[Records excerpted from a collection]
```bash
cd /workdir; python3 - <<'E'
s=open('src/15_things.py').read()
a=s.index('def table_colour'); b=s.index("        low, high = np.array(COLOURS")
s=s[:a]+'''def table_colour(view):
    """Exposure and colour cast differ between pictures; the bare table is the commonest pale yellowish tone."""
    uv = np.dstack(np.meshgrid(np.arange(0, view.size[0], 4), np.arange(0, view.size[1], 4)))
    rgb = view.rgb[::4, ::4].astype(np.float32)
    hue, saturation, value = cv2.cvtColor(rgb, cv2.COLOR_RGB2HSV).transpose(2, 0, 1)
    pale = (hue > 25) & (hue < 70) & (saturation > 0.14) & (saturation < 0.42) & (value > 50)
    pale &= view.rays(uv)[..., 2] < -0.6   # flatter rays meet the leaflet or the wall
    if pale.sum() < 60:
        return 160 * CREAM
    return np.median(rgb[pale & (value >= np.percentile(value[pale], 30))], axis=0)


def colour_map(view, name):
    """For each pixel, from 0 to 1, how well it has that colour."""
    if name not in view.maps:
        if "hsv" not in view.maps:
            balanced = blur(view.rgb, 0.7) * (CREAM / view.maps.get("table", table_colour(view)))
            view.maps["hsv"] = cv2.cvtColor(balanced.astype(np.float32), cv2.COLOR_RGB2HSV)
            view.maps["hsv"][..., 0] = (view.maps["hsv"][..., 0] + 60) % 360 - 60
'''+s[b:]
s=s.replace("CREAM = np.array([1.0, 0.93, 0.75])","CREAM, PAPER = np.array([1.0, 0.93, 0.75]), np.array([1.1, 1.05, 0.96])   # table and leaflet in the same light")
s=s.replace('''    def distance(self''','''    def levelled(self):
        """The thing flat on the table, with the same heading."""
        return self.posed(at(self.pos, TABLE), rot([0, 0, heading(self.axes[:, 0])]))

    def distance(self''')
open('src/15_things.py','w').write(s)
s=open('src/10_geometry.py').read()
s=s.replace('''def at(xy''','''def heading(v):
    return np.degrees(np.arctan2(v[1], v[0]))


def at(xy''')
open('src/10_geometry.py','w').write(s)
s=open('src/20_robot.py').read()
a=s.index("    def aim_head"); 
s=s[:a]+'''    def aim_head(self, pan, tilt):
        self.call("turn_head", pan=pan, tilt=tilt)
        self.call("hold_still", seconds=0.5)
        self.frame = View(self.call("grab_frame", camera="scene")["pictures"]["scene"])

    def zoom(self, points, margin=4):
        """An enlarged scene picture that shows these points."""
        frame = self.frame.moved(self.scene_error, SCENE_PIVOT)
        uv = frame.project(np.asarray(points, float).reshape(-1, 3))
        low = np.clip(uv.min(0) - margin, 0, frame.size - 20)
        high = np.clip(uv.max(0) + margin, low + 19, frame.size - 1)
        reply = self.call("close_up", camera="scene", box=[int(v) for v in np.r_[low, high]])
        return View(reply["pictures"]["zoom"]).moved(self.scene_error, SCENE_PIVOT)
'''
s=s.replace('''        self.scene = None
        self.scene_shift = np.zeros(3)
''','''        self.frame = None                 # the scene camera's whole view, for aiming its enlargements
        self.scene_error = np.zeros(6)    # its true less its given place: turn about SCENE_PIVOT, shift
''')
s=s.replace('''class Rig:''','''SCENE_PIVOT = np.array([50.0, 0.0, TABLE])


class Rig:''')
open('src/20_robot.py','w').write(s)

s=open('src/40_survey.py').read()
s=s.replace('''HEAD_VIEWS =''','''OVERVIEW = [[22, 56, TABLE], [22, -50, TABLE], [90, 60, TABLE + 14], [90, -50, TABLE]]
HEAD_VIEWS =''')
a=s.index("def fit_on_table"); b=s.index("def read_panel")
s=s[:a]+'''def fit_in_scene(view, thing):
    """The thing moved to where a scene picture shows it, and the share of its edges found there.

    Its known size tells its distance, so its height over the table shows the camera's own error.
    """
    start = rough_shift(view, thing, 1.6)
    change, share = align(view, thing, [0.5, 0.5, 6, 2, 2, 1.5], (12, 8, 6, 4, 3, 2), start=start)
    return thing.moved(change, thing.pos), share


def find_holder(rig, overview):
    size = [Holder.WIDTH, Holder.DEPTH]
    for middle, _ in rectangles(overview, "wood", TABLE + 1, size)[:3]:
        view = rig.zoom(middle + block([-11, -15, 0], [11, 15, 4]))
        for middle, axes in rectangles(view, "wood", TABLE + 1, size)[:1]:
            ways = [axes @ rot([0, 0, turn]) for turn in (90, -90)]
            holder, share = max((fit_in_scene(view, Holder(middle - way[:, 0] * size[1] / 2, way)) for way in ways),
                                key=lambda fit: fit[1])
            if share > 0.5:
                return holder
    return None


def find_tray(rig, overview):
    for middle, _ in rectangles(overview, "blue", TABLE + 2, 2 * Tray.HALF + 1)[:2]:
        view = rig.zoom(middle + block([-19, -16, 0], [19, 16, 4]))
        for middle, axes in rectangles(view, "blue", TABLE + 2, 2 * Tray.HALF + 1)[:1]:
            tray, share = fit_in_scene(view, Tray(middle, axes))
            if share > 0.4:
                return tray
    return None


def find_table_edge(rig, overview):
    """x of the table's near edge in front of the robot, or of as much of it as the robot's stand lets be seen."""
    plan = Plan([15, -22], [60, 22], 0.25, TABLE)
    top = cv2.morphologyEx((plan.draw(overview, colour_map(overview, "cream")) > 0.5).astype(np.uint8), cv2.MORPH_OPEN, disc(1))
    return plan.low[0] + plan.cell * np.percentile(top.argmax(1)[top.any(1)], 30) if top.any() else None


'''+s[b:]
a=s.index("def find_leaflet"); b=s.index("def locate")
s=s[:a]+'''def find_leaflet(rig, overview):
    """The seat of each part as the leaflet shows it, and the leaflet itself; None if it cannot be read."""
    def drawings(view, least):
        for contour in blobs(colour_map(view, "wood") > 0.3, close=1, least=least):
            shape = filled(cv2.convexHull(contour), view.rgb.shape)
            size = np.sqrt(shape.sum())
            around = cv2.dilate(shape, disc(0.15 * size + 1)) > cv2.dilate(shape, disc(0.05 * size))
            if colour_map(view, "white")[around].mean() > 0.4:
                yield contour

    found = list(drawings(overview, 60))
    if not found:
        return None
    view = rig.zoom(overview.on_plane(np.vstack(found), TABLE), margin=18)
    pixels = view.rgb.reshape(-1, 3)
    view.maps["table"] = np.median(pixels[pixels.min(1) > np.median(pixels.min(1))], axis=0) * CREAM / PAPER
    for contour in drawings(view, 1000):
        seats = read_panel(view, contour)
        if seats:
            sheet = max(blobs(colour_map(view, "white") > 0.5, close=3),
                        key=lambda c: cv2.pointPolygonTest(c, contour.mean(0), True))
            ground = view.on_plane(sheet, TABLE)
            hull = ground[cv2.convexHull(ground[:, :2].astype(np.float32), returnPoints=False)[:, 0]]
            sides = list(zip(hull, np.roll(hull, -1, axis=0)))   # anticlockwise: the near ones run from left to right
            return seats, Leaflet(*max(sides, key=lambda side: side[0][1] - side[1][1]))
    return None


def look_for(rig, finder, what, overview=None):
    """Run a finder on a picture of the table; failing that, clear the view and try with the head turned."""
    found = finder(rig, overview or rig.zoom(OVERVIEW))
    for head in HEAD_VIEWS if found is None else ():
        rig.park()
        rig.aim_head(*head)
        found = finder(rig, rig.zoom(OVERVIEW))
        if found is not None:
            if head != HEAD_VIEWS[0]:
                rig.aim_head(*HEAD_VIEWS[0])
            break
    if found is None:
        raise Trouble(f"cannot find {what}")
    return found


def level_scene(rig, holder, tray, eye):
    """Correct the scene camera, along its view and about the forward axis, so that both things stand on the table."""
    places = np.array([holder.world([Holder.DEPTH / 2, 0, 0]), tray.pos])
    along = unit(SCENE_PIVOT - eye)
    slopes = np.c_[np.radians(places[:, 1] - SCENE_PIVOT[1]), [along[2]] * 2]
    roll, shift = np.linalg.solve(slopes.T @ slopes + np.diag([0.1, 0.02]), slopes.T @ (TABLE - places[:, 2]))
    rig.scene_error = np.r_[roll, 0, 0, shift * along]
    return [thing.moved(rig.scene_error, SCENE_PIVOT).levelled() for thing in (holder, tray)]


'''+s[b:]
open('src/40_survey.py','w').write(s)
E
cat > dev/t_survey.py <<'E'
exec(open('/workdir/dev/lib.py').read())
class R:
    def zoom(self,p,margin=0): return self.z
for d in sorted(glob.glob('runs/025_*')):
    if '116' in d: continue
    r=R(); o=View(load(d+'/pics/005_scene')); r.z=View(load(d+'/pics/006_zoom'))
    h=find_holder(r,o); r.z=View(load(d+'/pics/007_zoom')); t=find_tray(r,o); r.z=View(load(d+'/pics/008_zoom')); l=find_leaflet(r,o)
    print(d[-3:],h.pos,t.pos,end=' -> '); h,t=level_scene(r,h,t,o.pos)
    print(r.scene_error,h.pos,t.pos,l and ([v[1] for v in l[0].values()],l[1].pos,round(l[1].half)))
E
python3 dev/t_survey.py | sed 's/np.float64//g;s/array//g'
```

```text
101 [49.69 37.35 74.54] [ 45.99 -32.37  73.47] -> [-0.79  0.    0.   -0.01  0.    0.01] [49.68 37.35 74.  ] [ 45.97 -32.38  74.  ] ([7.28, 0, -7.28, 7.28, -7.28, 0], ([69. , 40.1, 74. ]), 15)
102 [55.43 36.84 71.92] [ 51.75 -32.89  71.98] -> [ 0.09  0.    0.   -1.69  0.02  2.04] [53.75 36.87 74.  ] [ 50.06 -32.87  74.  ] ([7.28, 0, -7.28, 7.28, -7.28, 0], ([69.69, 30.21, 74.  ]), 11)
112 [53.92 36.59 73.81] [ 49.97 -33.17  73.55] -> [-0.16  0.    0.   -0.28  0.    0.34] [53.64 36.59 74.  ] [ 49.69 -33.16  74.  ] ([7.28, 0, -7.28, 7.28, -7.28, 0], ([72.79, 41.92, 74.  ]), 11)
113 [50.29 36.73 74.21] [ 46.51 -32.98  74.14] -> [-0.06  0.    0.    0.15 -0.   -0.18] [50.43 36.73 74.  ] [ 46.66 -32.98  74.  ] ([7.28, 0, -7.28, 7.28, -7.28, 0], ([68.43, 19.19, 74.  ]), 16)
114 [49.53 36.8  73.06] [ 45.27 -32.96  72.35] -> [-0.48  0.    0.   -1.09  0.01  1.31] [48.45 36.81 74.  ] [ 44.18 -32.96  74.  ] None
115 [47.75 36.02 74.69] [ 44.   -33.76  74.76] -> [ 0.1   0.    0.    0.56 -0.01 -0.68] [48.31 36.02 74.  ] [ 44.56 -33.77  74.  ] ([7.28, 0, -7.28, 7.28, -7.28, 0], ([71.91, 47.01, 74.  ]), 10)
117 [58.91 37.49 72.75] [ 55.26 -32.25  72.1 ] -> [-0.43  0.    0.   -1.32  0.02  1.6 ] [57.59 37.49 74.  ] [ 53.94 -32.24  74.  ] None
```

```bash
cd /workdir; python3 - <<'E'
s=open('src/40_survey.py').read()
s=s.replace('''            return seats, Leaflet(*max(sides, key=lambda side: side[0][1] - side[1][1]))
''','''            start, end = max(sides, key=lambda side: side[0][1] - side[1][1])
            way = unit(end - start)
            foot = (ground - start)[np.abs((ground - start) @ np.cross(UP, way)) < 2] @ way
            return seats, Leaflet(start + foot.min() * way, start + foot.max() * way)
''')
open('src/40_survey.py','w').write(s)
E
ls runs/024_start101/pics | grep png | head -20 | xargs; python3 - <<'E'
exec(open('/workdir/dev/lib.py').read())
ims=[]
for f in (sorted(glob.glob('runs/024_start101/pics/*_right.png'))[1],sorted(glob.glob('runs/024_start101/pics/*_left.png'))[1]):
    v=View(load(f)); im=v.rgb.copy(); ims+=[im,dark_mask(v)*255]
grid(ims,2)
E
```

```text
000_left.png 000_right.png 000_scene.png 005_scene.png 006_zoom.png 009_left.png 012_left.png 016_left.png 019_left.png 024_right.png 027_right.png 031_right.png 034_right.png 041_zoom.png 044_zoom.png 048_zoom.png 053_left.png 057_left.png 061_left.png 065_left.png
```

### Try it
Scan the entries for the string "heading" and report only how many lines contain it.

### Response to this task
3